I think the employment numbers reflect the second case because we do not have a benchmark for measuring the bias of either series. If you add a largely biased measure to an largely unbiased one, the mean is going to be more biased than the consistently best estimate…
Not at all, Kevin. I’m talking precisely about the statistical theory and practical experience on the benefits that result from combining different measures or forecasts that may have been constructed using possibly completely different methodologies or data sets. For a brief survey of this literature you can look at the chapter that my colleague Allan Timmermann has written for the forthcoming “Handbook of Economic Forecasting”: http://www.econ.ucsd.edu/%7Eatimmerm/combine.pdf
May was the 32 nd straight month in which more than one out of every five unemployed workers had been looking for work for more than six months, the longest such period on record. June saw some improvement, with the share of long-term unemployed dropping by 2.3 percentage-points to 17.8 percent. However, such a high long-term unemployment level is unusual when the unemployment rate is low; historically, 5 percent unemployment rates have been accompanied by average long-term jobless rates of 10.7 percent.

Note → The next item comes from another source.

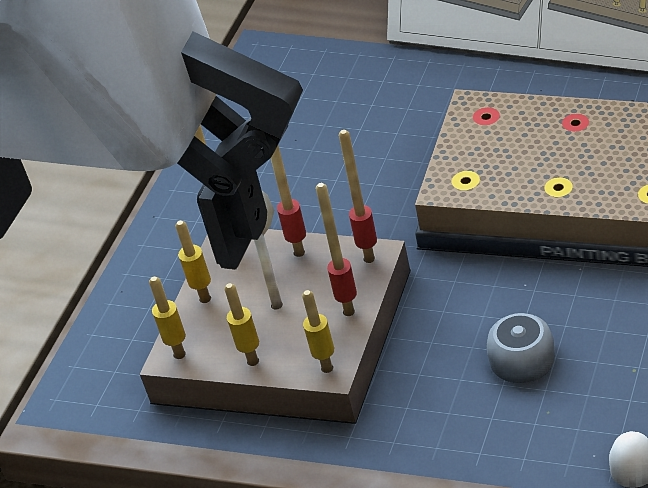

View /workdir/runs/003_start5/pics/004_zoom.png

http://www.workingforamerica.org/econupdate.htm
How shaky is the US labour market?
The short answer is: shakier than the headline job numbers suggest. Now here is
Since the oldest baby boomers are now entering their 60’s, it seems we would expect there to be a big reduction in the fraction of the population that is in the workforce over the next 20 years.
Of course, I think that “letting” people retire because they hit some magical number that we came up with a generation ago is nuts, and we need to get those folks working.